Markus Meskanen Markus Meskanen - 9 days ago 5
Python Question

How does __call__ actually work?

Python's magic method

__call__
is called whenever you attempt to call an object.
Cls()()
is thus equal to
Cls.__call__(Cls())
.

Functions are first class objects in Python, meaning they're just callable objects (using
__call__
). However,
__call__
itself is a function, thus it too has
__call__
, which again has its own
__call__
, which again has its own
__call__
.

So
Cls.__call__(Cls())
is thus equal to
Cls.__call__.__call__(Cls())
and again equilevant to
Cls.__call__.__call__.__call__(Cls())
and so on and so forth.

How does this infinite loop end? How does
__call__
actually execute the code?

Answer

Under the hood, all calls in Python use the same mechanism, and almost all arrive at the same C function in the CPython implementation. Whether an object is an instance of a class with a __call__ method, a function (itself an object), or a builtin object, all calls (except for optimized special cases) arrive at the function PyObject_Call.

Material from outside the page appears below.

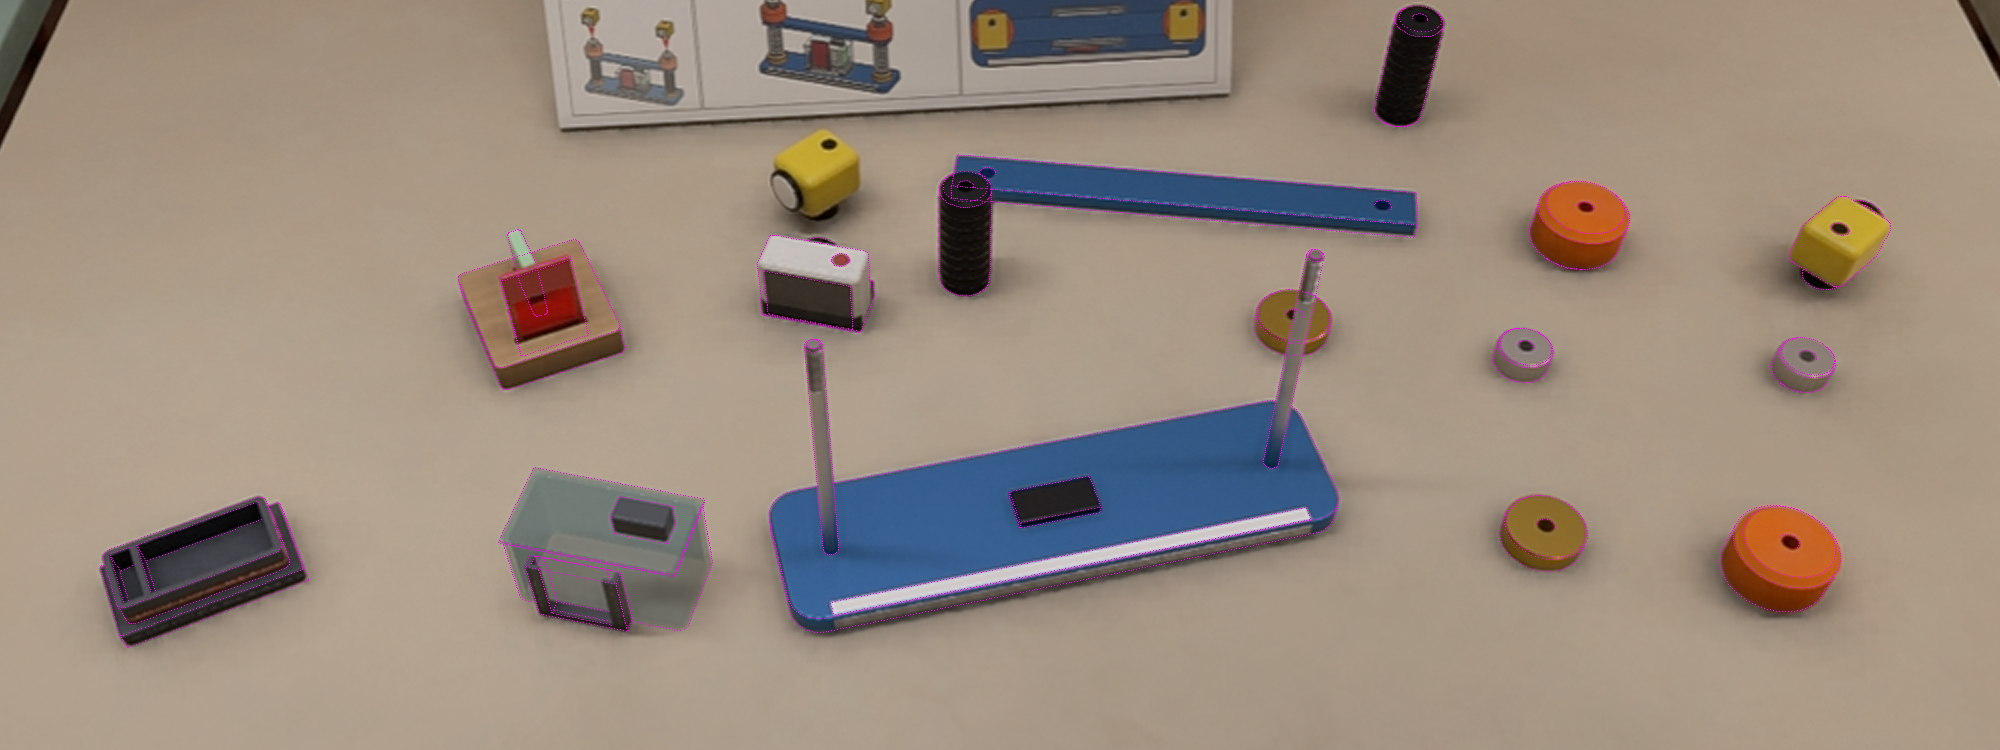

That C function gets the object's type from the ob_type field of the object's PyObject struct, and then from the type (another PyObject struct) gets the tp_call field, which is a function pointer. If tp_call is not NULL, it calls through that, with the args and kwargs structures that were also passed to PyObject_Call.

When a class defines a __call__ method, that sets up the tp_call field appropriately.

Here's an article explaining all of this in detail: Python internals: How callables work. It even lists and explains the entire PyObject_Call function, which isn't very big. If you want to see that function in its native habitat, it's in Objects/abstract.c in the CPython repo.

Also relevant is this stackoverflow Q&A: What is a "callable" in Python?.